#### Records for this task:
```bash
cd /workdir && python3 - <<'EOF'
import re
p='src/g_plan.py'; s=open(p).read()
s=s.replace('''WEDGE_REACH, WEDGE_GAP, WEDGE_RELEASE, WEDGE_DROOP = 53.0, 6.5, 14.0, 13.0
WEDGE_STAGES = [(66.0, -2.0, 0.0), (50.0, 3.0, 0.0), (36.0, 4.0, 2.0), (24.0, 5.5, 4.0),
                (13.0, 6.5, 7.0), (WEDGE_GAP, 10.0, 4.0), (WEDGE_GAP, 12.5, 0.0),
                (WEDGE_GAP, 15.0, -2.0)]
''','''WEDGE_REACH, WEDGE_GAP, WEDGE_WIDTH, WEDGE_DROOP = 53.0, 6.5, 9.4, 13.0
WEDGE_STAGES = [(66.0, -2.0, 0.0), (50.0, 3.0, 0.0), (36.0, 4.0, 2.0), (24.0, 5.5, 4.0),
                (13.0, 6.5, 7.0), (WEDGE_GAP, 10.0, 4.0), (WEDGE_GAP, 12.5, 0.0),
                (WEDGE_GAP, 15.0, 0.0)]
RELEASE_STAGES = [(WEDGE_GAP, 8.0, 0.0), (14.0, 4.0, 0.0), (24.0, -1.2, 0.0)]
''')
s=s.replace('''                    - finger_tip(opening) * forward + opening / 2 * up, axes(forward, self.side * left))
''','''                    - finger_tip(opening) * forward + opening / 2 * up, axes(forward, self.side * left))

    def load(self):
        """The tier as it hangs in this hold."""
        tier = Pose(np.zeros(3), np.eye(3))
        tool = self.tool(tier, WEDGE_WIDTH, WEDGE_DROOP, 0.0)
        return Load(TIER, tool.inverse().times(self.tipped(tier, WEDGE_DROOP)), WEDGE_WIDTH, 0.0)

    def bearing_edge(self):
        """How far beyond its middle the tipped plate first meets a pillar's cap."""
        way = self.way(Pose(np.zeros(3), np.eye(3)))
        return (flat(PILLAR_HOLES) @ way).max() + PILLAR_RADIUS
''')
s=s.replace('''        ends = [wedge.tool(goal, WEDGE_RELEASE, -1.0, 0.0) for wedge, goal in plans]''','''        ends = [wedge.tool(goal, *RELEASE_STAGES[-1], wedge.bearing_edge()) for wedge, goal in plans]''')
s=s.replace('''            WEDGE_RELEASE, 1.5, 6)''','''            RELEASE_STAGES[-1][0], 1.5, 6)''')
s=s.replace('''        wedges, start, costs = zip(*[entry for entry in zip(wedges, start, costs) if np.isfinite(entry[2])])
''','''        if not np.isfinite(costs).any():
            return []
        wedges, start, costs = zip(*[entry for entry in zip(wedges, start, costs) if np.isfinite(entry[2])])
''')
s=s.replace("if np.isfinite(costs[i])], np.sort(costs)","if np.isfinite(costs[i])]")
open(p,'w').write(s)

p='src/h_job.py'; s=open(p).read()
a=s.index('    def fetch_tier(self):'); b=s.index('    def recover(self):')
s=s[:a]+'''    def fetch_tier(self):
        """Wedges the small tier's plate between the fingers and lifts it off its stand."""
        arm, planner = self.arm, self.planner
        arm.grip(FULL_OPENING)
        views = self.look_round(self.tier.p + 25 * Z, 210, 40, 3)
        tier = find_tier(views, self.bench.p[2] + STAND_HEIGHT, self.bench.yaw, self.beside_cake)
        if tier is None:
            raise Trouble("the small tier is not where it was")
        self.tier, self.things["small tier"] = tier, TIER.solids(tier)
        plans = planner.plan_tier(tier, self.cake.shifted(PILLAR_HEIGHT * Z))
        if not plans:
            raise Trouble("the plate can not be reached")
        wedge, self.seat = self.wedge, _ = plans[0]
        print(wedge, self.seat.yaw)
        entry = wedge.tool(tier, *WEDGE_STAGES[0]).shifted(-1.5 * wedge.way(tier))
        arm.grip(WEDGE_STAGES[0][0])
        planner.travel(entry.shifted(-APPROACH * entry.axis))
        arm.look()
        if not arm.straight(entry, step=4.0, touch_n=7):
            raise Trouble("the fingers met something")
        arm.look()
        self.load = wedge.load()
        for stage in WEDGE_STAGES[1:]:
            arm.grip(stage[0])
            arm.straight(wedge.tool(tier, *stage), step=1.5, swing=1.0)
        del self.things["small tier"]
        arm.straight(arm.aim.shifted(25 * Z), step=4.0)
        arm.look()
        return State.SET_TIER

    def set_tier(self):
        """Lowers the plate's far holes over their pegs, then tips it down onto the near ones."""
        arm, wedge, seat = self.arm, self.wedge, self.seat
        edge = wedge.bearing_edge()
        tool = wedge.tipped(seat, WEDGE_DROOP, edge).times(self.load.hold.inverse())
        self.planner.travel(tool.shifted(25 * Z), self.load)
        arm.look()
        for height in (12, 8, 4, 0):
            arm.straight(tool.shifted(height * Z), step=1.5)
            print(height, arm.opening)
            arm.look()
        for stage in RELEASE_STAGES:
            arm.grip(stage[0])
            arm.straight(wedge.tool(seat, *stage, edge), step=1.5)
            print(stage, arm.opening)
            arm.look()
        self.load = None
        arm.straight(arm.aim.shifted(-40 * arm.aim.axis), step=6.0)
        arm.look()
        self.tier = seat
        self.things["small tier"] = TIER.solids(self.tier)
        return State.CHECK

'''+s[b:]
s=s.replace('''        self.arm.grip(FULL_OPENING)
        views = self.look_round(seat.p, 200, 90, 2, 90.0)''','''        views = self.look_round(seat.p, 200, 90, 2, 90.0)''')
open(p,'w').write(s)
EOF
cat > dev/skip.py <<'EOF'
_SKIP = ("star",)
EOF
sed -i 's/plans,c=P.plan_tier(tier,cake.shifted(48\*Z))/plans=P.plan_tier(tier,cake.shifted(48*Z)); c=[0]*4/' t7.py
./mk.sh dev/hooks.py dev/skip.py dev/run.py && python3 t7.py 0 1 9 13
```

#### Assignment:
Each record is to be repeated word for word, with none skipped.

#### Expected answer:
```bash
cd /workdir && python3 - <<'EOF'
import re
p='src/g_plan.py'; s=open(p).read()
s=s.replace('''WEDGE_REACH, WEDGE_GAP, WEDGE_RELEASE, WEDGE_DROOP = 53.0, 6.5, 14.0, 13.0
WEDGE_STAGES = [(66.0, -2.0, 0.0), (50.0, 3.0, 0.0), (36.0, 4.0, 2.0), (24.0, 5.5, 4.0),
                (13.0, 6.5, 7.0), (WEDGE_GAP, 10.0, 4.0), (WEDGE_GAP, 12.5, 0.0),
                (WEDGE_GAP, 15.0, -2.0)]
''','''WEDGE_REACH, WEDGE_GAP, WEDGE_WIDTH, WEDGE_DROOP = 53.0, 6.5, 9.4, 13.0
WEDGE_STAGES = [(66.0, -2.0, 0.0), (50.0, 3.0, 0.0), (36.0, 4.0, 2.0), (24.0, 5.5, 4.0),
                (13.0, 6.5, 7.0), (WEDGE_GAP, 10.0, 4.0), (WEDGE_GAP, 12.5, 0.0),
                (WEDGE_GAP, 15.0, 0.0)]
RELEASE_STAGES = [(WEDGE_GAP, 8.0, 0.0), (14.0, 4.0, 0.0), (24.0, -1.2, 0.0)]
''')
s=s.replace('''                    - finger_tip(opening) * forward + opening / 2 * up, axes(forward, self.side * left))
''','''                    - finger_tip(opening) * forward + opening / 2 * up, axes(forward, self.side * left))

    def load(self):
        """The tier as it hangs in this hold."""
        tier = Pose(np.zeros(3), np.eye(3))
        tool = self.tool(tier, WEDGE_WIDTH, WEDGE_DROOP, 0.0)
        return Load(TIER, tool.inverse().times(self.tipped(tier, WEDGE_DROOP)), WEDGE_WIDTH, 0.0)

    def bearing_edge(self):
        """How far beyond its middle the tipped plate first meets a pillar's cap."""
        way = self.way(Pose(np.zeros(3), np.eye(3)))
        return (flat(PILLAR_HOLES) @ way).max() + PILLAR_RADIUS
''')
s=s.replace('''        ends = [wedge.tool(goal, WEDGE_RELEASE, -1.0, 0.0) for wedge, goal in plans]''','''        ends = [wedge.tool(goal, *RELEASE_STAGES[-1], wedge.bearing_edge()) for wedge, goal in plans]''')
s=s.replace('''            WEDGE_RELEASE, 1.5, 6)''','''            RELEASE_STAGES[-1][0], 1.5, 6)''')
s=s.replace('''        wedges, start, costs = zip(*[entry for entry in zip(wedges, start, costs) if np.isfinite(entry[2])])
''','''        if not np.isfinite(costs).any():
            return []
        wedges, start, costs = zip(*[entry for entry in zip(wedges, start, costs) if np.isfinite(entry[2])])
''')
s=s.replace("if np.isfinite(costs[i])], np.sort(costs)","if np.isfinite(costs[i])]")
open(p,'w').write(s)

p='src/h_job.py'; s=open(p).read()
a=s.index('    def fetch_tier(self):'); b=s.index('    def recover(self):')
s=s[:a]+'''    def fetch_tier(self):
        """Wedges the small tier's plate between the fingers and lifts it off its stand."""
        arm, planner = self.arm, self.planner
        arm.grip(FULL_OPENING)
        views = self.look_round(self.tier.p + 25 * Z, 210, 40, 3)
        tier = find_tier(views, self.bench.p[2] + STAND_HEIGHT, self.bench.yaw, self.beside_cake)
        if tier is None:
            raise Trouble("the small tier is not where it was")
        self.tier, self.things["small tier"] = tier, TIER.solids(tier)
        plans = planner.plan_tier(tier, self.cake.shifted(PILLAR_HEIGHT * Z))
        if not plans:
            raise Trouble("the plate can not be reached")
        wedge, self.seat = self.wedge, _ = plans[0]
        print(wedge, self.seat.yaw)
        entry = wedge.tool(tier, *WEDGE_STAGES[0]).shifted(-1.5 * wedge.way(tier))
        arm.grip(WEDGE_STAGES[0][0])
        planner.travel(entry.shifted(-APPROACH * entry.axis))
        arm.look()
        if not arm.straight(entry, step=4.0, touch_n=7):
            raise Trouble("the fingers met something")
        arm.look()
        self.load = wedge.load()
        for stage in WEDGE_STAGES[1:]:
            arm.grip(stage[0])
            arm.straight(wedge.tool(tier, *stage), step=1.5, swing=1.0)
        del self.things["small tier"]
        arm.straight(arm.aim.shifted(25 * Z), step=4.0)
        arm.look()
        return State.SET_TIER

    def set_tier(self):
        """Lowers the plate's far holes over their pegs, then tips it down onto the near ones."""
        arm, wedge, seat = self.arm, self.wedge, self.seat
        edge = wedge.bearing_edge()
        tool = wedge.tipped(seat, WEDGE_DROOP, edge).times(self.load.hold.inverse())
        self.planner.travel(tool.shifted(25 * Z), self.load)
        arm.look()
        for height in (12, 8, 4, 0):
            arm.straight(tool.shifted(height * Z), step=1.5)
            print(height, arm.opening)
            arm.look()
        for stage in RELEASE_STAGES:
            arm.grip(stage[0])
            arm.straight(wedge.tool(seat, *stage, edge), step=1.5)
            print(stage, arm.opening)
            arm.look()
        self.load = None
        arm.straight(arm.aim.shifted(-40 * arm.aim.axis), step=6.0)
        arm.look()
        self.tier = seat
        self.things["small tier"] = TIER.solids(self.tier)
        return State.CHECK

'''+s[b:]
s=s.replace('''        self.arm.grip(FULL_OPENING)
        views = self.look_round(seat.p, 200, 90, 2, 90.0)''','''        views = self.look_round(seat.p, 200, 90, 2, 90.0)''')
open(p,'w').write(s)
EOF
cat > dev/skip.py <<'EOF'
_SKIP = ("star",)
EOF
sed -i 's/plans,c=P.plan_tier(tier,cake.shifted(48\*Z))/plans=P.plan_tier(tier,cake.shifted(48*Z)); c=[0]*4/' t7.py
./mk.sh dev/hooks.py dev/skip.py dev/run.py && python3 t7.py 0 1 9 13
```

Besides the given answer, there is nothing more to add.